И в этом что-то есть! Директору в голову не приходило такое объяснение характера Президента. Корень зла в том, что корень маловат? Отчасти, вероятно, так. Вот откуда не любовь к красивым, успешным, счастливым людям, если только не он их осчастливил. Не хотелось бы ставить сексуальную сдержанность и нравственность исключительно в зависимость от физических недостатков, но и отрицать такую зависимость глупо. А гомофобно-фаллические шуточки Президента? Директор не сторонник гомосексуальной свободы, но эта тема находится на периферии его сознания и внимания. Ох, не случайно всё, что случайно с языка срывается! И какой вывод? Выбирать президентов по размеру члена? То же сомнительно.
Страшные ожидания дворцовых бюрократов оправдались частично: кадровая чистка обошлась без большой крови с парашютными местами для кормления в глубинке. Перемены приписали влиянию Директора. Нет, такой мизер не в его духе, на принципиальные шаги Президент не решился: хотя и согласился, что они неизбежны, но посчитал их преждевременными.
Сначала в столице, а потом и далее из рук в руки ходил документальный видеофильм о событиях Слепой ночи, о процессе производства вакцины, об изнасилованиях в казармах, о лагерях смерти, о подпольных лабораториях крови. Не иначе как архив Генерала, с режиссёрской хваткой смонтированный. В основном съёмки любительские, но были и профессиональные материалы с грифом "секретно". Закадровый голос, не греша против истины, пояснял видеоряд. Осведомлённость авторов фильма не оставляла сомнений в продажности носителей государственной тайны.
- Это правда? - спросила Ира, глядя на Директора сквозь пелену тяжёлых мыслей об увиденном.
- Это правда. - честно ответил Директор вразрез официальной версии о клевете и фальсификации.
- Как страшно!
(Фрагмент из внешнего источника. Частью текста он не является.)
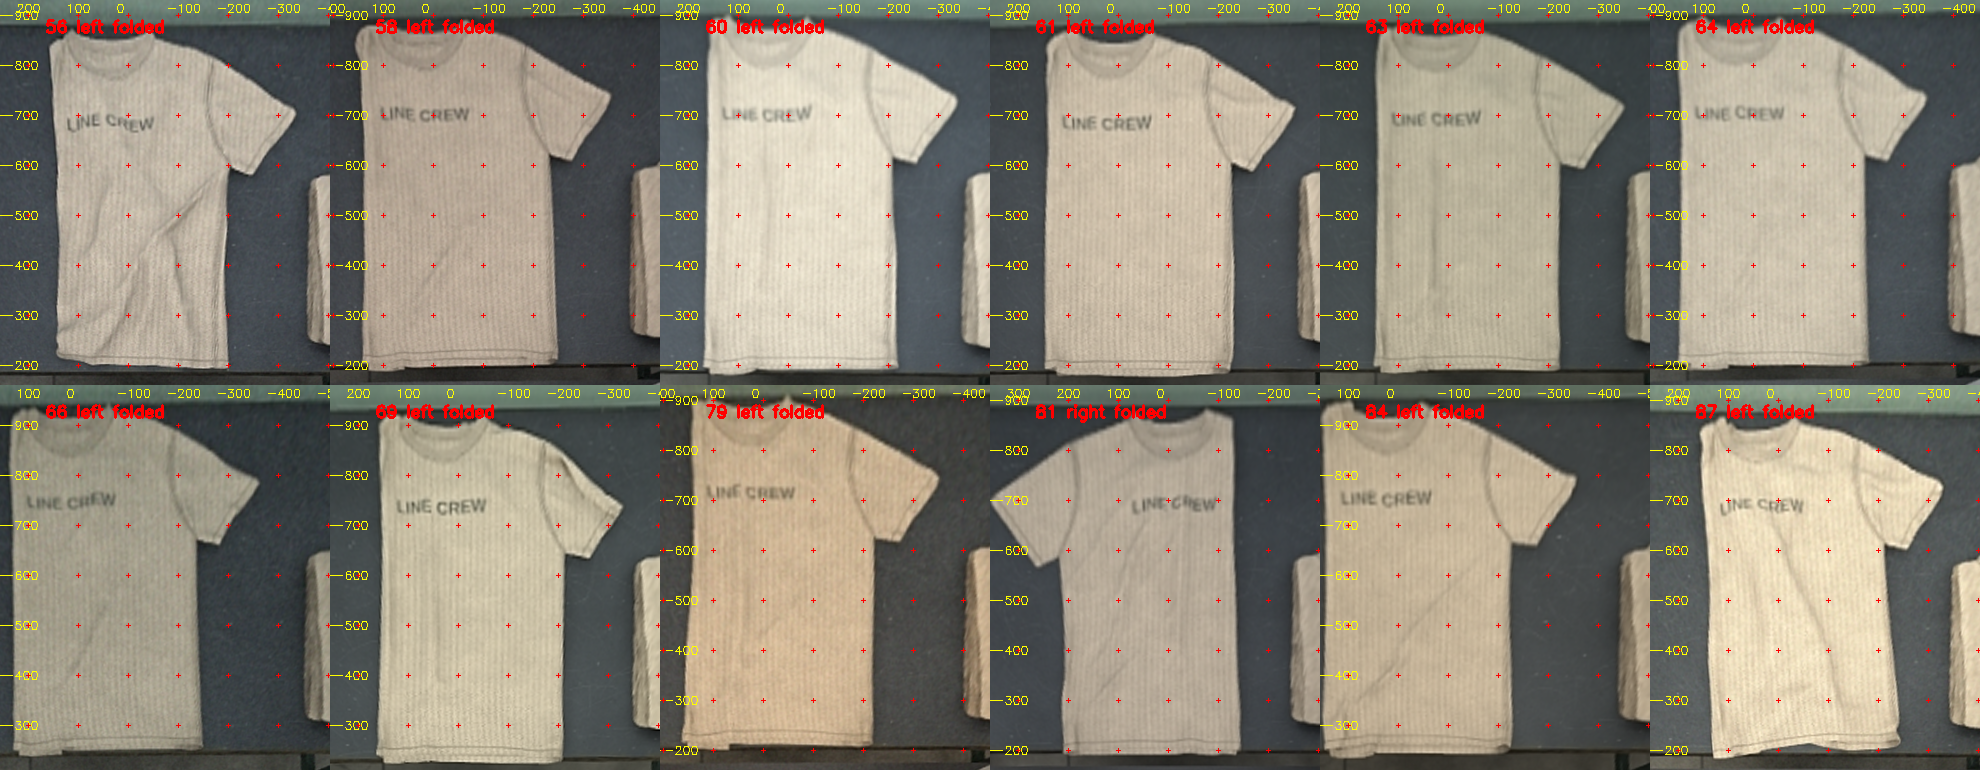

Как же страшно! - обычно насмешливая с грустинкой Ира исчезла, освободив от защитной маски усталую, несчастную женщину: - Мы живём чужую жизнь. Не дурочка, не в окопе сижу. Видела, понимала, догадывалась... Но думать об этом не хотела.
Обличающий фильм сделан "другими" для "других", чтобы знали и помнили. Из неподконтрольных территорий его занесли контрабандисты в числе прочего ходового видео товара о процветающих там бандитизме, наркомании, каннибализме. Директор не видел внутреннего вреда для страны и власти в разоблачениях, которые на фоне угнетающей действительности не выглядят из ряда вон выходящими: чувствительные души содрогаются, а большинство, даже зная истинную природу спасения, не отказались бы от шанса выжить любой ценой ни тогда, ни сейчас, что происходило, и происходит. Своя жизнь ближе к телу, чем гуманистические абстракции. А вот внешнюю угрозу фильм усиливал, потому что звал "других" к объединению перед смертельным врагом. Совпадение это, или нет, но самоуправление на неконтролируемых территориях набирало силу с переменой тенденции: от борьбы за выживание к борьбе с государством, которое по праву считало эти территории своими. Как и раньше досаждали приграничные грабежи с неизбежной, но всё же случайной жестокостью при отъёме имущества. Всё чаще приходилось иметь дело с истребительными рейдами: фермеров вырезали от мала до велика, не щадя ни детей, ни женщин, распинали, подвергали пыткам. Пленных солдат сжигали на коллективных кострах, для наглядности вдоль дорог, сажали на кол. Пока это только разрозненные очаги то ли гражданской, то ли межвидовой войны, нельзя допустить их объединения.